Known for ONCE UPON A TIME IN ANATOLIA/’11 (not seen here), Turkish writer/director Nuri Bilge Ceylan returns to that region for this lengthy, but involving study of Samet (Deniz Celiloglu), a teacher reaching the end of his rope and the end of his compulsory service at a snowbound rural High School.  Three and a half hours of it, with a difficult character who starts sympathetically but turns prickly and self-centered as our guide to petty squabbles and rivalries among students & staff.  Mr.
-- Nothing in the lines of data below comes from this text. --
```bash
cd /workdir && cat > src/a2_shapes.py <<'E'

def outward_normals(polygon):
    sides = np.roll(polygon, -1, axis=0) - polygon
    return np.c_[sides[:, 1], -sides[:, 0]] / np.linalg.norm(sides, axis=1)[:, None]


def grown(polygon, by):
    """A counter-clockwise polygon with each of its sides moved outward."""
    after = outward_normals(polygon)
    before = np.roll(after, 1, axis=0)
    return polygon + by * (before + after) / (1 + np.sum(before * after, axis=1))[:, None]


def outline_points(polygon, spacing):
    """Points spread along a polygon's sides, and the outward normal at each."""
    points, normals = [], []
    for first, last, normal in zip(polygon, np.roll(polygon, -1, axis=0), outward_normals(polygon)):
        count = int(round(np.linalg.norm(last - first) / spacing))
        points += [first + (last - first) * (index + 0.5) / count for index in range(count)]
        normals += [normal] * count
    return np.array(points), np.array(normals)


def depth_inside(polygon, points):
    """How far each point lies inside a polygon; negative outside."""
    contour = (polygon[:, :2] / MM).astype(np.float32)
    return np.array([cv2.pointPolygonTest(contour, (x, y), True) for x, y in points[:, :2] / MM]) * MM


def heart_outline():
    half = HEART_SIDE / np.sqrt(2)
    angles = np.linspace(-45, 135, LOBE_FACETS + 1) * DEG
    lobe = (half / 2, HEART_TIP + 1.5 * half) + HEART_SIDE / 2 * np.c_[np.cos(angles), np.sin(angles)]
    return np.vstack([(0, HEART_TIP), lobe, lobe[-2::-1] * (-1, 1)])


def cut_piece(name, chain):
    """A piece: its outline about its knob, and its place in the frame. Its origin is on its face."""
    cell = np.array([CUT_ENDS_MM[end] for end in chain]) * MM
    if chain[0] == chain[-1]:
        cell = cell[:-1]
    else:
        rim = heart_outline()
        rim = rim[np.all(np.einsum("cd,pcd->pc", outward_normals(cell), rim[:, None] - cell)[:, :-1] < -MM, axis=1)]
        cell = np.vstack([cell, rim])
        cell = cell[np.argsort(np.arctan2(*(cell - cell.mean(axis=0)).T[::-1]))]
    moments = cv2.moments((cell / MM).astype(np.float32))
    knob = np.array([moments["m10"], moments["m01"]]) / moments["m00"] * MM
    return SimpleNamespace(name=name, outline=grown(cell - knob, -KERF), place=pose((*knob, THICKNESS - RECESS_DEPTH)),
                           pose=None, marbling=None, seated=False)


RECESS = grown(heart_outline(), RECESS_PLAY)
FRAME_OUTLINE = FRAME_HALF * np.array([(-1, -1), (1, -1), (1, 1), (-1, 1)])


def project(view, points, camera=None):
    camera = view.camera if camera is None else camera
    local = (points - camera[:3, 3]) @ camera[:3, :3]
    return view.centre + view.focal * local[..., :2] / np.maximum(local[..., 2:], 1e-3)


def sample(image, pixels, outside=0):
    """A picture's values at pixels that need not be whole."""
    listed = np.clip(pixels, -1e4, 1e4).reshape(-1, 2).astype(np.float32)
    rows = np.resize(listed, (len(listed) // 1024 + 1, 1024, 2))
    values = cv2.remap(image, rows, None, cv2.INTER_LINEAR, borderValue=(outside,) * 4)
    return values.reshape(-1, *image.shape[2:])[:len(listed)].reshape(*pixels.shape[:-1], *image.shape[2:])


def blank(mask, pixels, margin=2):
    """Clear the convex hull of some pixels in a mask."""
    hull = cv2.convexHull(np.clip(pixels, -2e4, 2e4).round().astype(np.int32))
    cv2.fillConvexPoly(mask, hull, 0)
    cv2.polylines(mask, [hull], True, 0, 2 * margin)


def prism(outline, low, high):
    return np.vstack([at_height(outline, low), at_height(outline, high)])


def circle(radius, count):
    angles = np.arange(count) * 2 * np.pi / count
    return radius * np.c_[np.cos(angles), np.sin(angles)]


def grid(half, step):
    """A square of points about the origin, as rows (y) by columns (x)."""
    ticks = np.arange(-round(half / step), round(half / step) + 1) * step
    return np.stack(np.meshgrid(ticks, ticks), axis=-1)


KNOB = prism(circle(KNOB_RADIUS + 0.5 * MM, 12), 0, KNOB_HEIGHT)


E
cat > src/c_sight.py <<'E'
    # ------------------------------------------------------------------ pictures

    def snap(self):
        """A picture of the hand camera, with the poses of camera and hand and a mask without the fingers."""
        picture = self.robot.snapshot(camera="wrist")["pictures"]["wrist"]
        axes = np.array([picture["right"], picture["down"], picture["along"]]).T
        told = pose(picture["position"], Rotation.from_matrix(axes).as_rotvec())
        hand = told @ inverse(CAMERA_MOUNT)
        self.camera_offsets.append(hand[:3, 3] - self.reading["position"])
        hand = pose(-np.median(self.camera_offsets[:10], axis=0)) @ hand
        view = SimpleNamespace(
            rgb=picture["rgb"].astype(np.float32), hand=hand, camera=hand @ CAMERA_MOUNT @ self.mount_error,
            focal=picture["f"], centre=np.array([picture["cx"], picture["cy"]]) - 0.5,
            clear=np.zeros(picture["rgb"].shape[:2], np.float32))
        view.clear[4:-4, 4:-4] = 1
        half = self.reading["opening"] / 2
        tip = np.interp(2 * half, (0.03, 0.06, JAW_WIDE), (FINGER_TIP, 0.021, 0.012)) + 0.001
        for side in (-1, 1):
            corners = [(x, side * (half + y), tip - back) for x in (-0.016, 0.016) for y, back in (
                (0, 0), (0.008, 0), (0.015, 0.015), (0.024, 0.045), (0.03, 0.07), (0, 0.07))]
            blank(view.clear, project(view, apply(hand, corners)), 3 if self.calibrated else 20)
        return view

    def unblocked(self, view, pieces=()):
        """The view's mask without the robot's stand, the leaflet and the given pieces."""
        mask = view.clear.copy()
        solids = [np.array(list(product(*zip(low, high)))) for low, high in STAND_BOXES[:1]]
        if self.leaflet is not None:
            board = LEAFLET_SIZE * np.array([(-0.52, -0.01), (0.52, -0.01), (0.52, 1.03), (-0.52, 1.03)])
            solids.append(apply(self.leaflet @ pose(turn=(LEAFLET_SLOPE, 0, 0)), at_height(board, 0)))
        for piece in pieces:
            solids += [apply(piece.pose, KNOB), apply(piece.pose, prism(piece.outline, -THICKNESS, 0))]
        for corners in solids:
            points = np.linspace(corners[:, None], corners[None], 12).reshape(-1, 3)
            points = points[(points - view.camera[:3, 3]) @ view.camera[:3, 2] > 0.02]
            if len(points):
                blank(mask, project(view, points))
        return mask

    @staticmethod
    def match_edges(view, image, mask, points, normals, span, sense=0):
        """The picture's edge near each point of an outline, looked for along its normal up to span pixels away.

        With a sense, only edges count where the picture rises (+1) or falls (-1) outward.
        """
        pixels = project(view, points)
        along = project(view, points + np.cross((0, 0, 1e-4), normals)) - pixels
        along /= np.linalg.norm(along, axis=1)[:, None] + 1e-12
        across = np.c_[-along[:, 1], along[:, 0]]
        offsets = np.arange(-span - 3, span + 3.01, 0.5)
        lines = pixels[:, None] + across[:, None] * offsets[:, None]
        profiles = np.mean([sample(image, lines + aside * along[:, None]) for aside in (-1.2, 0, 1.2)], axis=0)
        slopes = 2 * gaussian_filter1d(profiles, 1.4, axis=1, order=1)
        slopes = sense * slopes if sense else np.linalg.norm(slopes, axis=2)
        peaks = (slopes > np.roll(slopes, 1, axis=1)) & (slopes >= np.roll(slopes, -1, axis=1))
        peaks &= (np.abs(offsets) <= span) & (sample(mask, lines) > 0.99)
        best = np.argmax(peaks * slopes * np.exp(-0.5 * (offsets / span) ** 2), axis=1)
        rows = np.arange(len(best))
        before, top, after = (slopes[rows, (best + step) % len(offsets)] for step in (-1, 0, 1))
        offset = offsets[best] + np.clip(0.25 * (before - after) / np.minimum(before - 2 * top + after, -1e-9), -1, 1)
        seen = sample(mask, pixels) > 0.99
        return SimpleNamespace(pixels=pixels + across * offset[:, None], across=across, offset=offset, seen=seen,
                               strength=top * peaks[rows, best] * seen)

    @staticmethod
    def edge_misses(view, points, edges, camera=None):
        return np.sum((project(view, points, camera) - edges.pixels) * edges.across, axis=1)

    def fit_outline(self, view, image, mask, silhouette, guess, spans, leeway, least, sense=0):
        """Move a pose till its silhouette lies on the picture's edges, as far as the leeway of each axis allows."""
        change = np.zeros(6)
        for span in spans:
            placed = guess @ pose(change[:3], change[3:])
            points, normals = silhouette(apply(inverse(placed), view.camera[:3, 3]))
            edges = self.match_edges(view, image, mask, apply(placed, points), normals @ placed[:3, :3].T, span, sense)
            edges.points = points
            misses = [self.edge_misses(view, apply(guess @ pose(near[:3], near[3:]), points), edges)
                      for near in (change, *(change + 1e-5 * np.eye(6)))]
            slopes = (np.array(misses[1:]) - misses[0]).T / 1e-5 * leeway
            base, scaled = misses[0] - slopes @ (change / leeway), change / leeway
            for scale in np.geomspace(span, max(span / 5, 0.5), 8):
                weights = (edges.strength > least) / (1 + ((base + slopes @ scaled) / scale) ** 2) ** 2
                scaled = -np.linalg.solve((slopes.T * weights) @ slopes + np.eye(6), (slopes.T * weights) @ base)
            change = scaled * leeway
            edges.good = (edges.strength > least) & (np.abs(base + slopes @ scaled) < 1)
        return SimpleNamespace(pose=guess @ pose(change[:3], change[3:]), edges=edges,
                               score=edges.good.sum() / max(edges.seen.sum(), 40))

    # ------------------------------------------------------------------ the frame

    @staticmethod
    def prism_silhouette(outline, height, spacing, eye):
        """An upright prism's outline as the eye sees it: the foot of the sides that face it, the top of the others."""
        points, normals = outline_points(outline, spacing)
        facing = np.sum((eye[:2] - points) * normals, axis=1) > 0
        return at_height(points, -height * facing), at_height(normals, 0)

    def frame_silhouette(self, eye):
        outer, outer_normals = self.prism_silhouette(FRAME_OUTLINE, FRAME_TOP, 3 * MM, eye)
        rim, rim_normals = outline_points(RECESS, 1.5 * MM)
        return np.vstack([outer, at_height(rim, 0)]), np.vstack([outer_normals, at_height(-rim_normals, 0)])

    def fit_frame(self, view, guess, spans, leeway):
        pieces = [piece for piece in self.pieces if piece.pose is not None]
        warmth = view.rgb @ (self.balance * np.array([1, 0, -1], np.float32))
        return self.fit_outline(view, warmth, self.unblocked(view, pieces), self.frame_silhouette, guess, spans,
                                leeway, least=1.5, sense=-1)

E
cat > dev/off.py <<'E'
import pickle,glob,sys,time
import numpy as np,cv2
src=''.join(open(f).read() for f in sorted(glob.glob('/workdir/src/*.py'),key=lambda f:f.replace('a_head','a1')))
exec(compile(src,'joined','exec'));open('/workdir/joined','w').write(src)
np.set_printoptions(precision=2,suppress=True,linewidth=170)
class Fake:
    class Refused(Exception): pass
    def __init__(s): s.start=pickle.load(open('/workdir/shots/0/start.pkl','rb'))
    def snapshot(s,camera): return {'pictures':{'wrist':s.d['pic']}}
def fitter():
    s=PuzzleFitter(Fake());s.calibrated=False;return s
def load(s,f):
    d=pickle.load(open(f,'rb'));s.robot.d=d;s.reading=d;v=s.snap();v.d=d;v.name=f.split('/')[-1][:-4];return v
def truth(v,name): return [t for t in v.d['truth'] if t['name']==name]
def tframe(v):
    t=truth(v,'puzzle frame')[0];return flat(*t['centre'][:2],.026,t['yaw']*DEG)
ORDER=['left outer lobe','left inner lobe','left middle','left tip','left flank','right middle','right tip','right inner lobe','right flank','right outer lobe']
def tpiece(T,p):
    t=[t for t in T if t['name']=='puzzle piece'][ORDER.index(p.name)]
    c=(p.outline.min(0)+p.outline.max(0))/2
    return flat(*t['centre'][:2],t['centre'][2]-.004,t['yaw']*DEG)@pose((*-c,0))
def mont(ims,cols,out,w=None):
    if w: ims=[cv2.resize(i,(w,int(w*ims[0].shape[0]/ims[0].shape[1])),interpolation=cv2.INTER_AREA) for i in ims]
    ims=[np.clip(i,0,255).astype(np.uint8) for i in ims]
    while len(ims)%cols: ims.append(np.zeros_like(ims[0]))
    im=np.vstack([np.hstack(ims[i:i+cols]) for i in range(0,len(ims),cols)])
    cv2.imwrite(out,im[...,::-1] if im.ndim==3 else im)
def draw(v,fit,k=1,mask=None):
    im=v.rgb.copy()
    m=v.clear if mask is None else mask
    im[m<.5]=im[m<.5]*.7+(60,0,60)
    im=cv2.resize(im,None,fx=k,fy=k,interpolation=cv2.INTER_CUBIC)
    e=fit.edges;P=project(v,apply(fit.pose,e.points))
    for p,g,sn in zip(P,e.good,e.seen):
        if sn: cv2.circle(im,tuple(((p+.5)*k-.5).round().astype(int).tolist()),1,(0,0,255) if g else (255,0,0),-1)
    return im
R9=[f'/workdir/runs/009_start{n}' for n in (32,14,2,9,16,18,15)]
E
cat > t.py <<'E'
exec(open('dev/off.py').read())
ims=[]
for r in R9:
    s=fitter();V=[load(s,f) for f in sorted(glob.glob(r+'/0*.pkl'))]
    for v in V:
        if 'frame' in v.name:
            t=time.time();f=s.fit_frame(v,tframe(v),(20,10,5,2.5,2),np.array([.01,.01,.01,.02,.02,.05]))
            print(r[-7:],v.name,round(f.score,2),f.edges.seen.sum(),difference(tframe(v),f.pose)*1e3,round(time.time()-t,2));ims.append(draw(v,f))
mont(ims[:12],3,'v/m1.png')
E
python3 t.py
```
Chips he ain’t.  With fellow teacher & roommate Kenan, he receives a complaint on their attention to certain students.  Nothing seems really out of order, only encouragements to class achievers.  But after a routine (and degrading) bag-check by the principal & lead teacher finds a few harmless personal items (a diary, a lipstick, a secret note that Samet holds onto from a girl in class he favors), this ignites a mess of misunderstandings.  Nothing really comes of it (nothing ever does in this hideaway location) and everyone moves on . . . yet don’t.  Meanwhile, the two men turn into quasi-rivals over an English teacher from another school.  A sadder, but wiser type who lost the lower half of her right leg in a terrorist bombing.  Something worth pursuing when you’re all but certain to leave at the end of the semester?  Quotidian stuff, yet loaded with bitterness and possibilities to, at least, one up your roommate.  What a strangely unsatisfying life the men find themselves stuck in.  Beautifully acted (the amputee, Merve Dizdar, exceptional), and often stunningly shot in very simple long takes.  Ceylan, like the teachers, always pushing against rigid rules of no-frills filmmaking, at one point leaving studio artifice to wander backstage until finding a way back onto his set.  A more Brechtian than Brooksian move to pull back the studio curtain.*

ATTENTION MUST BE PAID:  *The reference, just in case you’ve forgotten,  is to the finale of Mel Brooks’ BLAZING SADDLES/’74.